Rodney EVANS, Appellant-Defendant, v. STATE of Indiana, Appellee-Plaintiff

Court of Appeals Case No. 19A-CR-958

Decided: October 29, 2019

Attorney for Appellant: Michael R. Fisher, Marion County Public Defender Agency, Indianapolis, Indiana Attorneys for Appellee: Curtis T. Hill, Jr., Attorney General of Indiana, Samantha M. Sumcad, Deputy Attorney General, Indianapolis, Indiana

MEMORANDUM DECISION

Case Summary

[1] Rodney Evans appeals his five-year sentence in the Department of Correction (“DOC”) imposed for his conviction for the level 5 felony involuntary manslaughter of his friend Rodney Lewis. Evans argues that his sentence is inappropriate based on the nature of the offense and his character. Concluding that Evans has failed to carry his burden to show that his sentence is inappropriate, we affirm.

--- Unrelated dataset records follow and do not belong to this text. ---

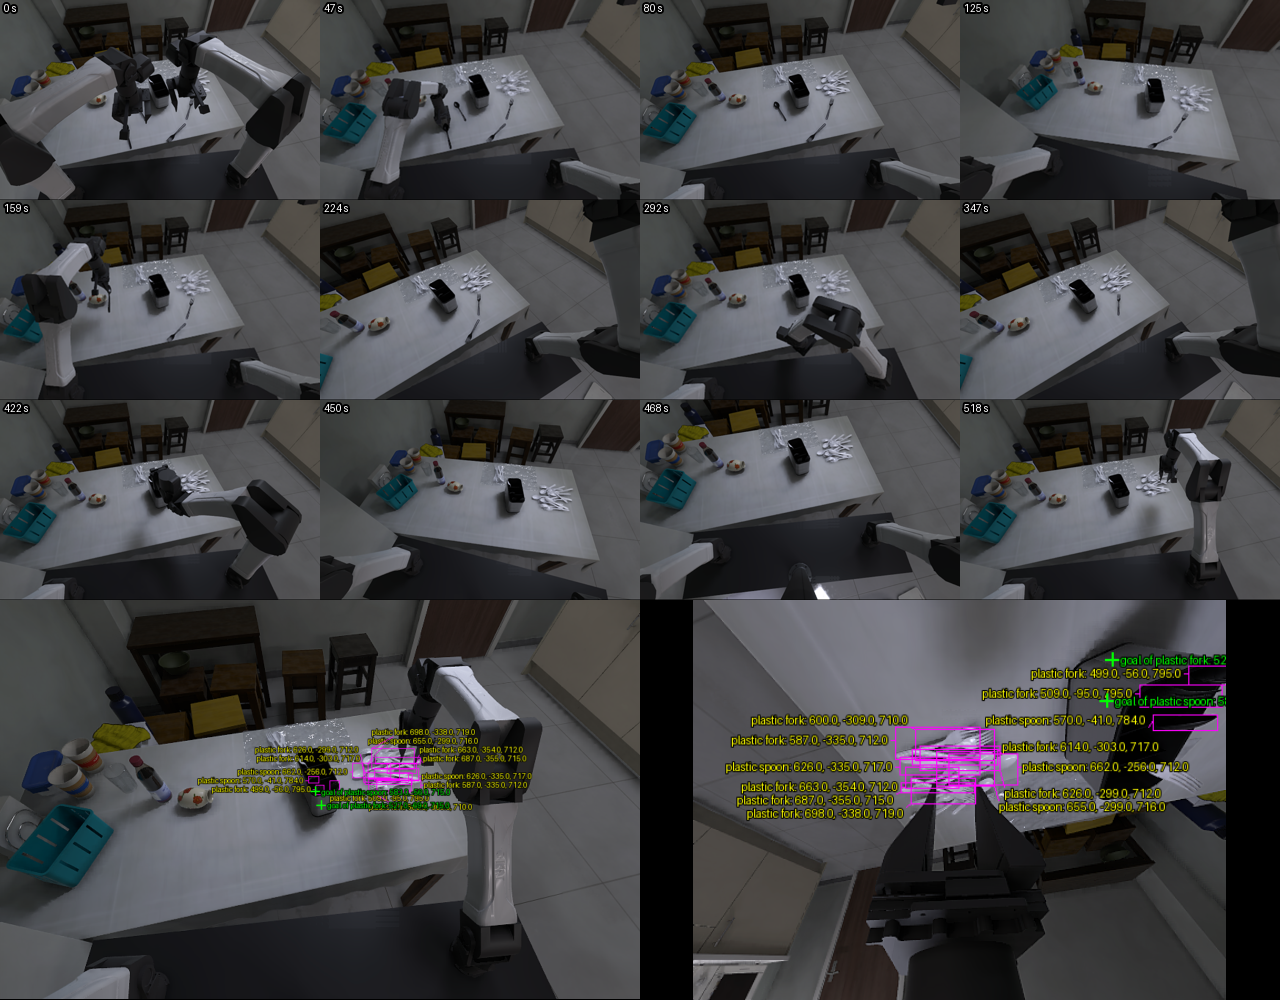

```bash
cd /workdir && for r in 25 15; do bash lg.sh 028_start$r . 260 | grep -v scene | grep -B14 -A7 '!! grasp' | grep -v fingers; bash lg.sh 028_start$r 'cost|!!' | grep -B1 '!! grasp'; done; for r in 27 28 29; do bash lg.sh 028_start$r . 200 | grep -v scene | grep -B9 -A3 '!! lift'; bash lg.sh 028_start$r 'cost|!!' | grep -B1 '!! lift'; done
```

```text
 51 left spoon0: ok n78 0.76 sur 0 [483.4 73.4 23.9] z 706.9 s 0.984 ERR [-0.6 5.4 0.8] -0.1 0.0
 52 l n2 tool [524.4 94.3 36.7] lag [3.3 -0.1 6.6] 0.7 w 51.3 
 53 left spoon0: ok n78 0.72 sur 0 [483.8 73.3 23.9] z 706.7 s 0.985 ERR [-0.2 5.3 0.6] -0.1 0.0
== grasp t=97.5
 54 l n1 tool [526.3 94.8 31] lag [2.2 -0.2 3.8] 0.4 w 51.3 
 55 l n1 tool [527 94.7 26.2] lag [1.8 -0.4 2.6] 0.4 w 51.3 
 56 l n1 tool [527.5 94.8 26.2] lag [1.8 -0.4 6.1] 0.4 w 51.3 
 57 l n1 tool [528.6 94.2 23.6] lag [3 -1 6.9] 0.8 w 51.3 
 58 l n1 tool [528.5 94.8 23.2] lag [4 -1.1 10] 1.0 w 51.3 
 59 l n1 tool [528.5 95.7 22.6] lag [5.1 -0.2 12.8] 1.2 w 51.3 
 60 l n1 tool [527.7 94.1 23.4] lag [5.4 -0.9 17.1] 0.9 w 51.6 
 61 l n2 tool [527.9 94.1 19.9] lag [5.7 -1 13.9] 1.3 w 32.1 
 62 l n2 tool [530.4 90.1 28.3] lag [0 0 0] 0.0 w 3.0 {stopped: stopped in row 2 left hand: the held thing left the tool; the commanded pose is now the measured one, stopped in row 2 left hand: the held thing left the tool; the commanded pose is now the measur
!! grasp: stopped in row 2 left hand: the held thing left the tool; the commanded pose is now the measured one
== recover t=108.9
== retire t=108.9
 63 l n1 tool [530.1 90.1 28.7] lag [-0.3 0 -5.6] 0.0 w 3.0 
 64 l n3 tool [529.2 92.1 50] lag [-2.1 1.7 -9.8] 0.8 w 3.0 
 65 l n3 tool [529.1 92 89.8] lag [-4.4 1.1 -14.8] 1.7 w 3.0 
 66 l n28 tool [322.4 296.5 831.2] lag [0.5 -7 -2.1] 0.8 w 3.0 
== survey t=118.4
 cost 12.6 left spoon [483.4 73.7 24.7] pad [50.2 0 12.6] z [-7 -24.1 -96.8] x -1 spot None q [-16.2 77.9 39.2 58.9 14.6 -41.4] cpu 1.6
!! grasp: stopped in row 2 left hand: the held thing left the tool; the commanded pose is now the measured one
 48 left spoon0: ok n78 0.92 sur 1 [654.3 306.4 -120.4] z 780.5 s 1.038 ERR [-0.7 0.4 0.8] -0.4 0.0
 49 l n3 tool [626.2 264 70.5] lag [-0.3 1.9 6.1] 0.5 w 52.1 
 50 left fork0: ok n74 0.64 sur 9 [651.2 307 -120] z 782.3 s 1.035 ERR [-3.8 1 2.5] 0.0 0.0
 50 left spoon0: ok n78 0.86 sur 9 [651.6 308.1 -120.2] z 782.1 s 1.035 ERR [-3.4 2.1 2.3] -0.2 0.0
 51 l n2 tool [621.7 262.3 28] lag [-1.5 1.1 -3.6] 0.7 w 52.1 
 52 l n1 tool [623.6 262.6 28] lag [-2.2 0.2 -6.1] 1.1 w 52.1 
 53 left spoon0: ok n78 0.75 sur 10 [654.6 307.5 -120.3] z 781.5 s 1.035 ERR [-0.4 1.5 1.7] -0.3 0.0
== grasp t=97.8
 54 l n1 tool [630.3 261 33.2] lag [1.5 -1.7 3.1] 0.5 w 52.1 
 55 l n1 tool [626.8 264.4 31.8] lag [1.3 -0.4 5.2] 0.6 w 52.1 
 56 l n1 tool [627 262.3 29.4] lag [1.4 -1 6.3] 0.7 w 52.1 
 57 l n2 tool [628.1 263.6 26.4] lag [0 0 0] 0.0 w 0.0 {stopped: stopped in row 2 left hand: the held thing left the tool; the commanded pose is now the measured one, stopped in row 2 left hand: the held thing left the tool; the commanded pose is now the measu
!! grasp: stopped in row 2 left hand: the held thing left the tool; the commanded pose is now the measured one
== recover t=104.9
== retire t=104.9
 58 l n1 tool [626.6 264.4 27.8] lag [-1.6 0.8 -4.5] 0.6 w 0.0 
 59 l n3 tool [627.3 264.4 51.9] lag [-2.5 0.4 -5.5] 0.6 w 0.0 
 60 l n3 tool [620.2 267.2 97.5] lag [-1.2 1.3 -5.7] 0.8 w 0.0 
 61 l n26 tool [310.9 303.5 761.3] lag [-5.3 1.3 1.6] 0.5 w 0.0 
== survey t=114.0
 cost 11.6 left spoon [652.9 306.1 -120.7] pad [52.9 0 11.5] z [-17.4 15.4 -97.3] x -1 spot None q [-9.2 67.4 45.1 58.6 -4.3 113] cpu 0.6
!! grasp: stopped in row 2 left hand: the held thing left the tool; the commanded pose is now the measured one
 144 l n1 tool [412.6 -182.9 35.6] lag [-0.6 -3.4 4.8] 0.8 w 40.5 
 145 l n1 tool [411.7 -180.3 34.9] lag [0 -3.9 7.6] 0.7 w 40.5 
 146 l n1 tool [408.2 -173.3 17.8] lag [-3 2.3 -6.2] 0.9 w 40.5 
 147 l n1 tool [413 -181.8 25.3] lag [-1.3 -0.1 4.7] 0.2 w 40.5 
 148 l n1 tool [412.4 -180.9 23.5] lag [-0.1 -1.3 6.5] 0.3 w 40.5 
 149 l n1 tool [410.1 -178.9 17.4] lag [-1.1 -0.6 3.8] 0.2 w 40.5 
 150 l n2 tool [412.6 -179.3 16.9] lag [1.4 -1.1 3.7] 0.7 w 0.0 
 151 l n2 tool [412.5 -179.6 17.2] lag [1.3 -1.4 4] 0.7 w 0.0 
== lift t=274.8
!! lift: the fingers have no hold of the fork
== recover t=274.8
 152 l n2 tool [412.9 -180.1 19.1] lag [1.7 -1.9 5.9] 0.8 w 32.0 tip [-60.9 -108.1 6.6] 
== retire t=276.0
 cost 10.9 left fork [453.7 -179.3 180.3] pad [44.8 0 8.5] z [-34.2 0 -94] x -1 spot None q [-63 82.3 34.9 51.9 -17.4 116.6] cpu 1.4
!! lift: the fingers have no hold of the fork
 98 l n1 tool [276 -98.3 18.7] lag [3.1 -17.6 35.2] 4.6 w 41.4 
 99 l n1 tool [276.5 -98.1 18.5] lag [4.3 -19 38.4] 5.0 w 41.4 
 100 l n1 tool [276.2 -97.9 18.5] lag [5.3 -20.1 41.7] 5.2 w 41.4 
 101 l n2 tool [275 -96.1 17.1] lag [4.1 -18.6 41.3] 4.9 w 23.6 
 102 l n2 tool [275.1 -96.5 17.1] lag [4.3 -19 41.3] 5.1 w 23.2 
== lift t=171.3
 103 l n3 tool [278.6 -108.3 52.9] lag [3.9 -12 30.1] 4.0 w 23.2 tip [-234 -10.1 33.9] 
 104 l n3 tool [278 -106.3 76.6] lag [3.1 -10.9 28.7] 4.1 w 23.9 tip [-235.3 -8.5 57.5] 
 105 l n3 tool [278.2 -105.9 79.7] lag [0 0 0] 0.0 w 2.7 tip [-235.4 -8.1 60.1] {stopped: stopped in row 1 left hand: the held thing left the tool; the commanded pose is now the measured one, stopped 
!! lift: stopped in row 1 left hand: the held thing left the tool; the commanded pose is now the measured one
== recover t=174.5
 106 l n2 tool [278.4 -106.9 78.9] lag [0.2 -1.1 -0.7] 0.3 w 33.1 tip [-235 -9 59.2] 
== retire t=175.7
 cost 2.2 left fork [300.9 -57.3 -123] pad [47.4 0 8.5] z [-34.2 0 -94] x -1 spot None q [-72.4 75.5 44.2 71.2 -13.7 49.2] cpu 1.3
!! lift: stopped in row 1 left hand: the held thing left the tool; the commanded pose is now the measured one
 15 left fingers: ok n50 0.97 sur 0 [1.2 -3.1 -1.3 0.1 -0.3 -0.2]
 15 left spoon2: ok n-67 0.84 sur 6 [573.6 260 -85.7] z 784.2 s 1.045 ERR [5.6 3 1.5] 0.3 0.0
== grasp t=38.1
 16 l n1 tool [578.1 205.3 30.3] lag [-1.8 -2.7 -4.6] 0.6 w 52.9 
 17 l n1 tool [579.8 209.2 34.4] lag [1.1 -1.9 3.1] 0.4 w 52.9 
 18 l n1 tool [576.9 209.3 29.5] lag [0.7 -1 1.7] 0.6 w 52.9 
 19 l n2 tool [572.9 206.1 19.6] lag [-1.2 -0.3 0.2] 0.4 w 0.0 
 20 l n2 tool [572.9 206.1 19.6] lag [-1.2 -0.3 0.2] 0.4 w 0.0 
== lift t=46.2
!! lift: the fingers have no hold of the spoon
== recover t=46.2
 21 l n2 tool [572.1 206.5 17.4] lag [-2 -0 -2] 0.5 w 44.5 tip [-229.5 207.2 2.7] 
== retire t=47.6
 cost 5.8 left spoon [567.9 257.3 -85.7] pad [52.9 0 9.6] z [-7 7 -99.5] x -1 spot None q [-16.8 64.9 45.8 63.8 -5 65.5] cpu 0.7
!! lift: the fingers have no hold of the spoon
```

Facts and Procedural History

[2] On April 21, 2017, sixty-year-old Evans lived at 2450 North Webster Avenue, Indianapolis, with Darrell Holton and Darrell's girlfriend Tishawn Blackwell. Evans has spinal stenosis and arthritis in both of his knees. In 2011, the Social Security Administration determined that he was disabled under the Social Security Act. Evans uses a cane to walk and had several canes in his home. That night, Evans, Lewis, and two of Evans's female friends drank alcohol and smoked marijuana at Evans's home. Holton and Blackwell were in Holton's bedroom.

[3] On April 22, 2017, at about 4:00 a.m., Indianapolis Metropolitan Police Department (“IMPD”) Officers Samuel House and Ross Allison were dispatched to the 2400 block of North Webster Avenue to investigate the report of a person down. The officers found a black male, later identified as Lewis, who was “severely beaten” and lying in the front yard of 2456 North Webster Avenue. Tr. Vol. 2 at 71. Lewis was bleeding from the head and appeared to have suffered “severe head trauma.” Id. at 60. His “face was all bloody, swollen,” and his “[c]lothes were bloody.” Id. at 71. Lewis was grunting or moaning. He was also wet and shivering from being out in the cold. The officers immediately called for an ambulance.

[4] Lewis was taken by ambulance to the hospital. He suffered extremely severe injuries to his face and head. He never regained consciousness and was transferred to a hospice facility where he died of his injuries in August 2017. An autopsy revealed that edema resulting from his head trauma caused his brain to stop controlling his vital organs, he was unable to swallow, and sputum aspirated in his lungs. Id. at 167.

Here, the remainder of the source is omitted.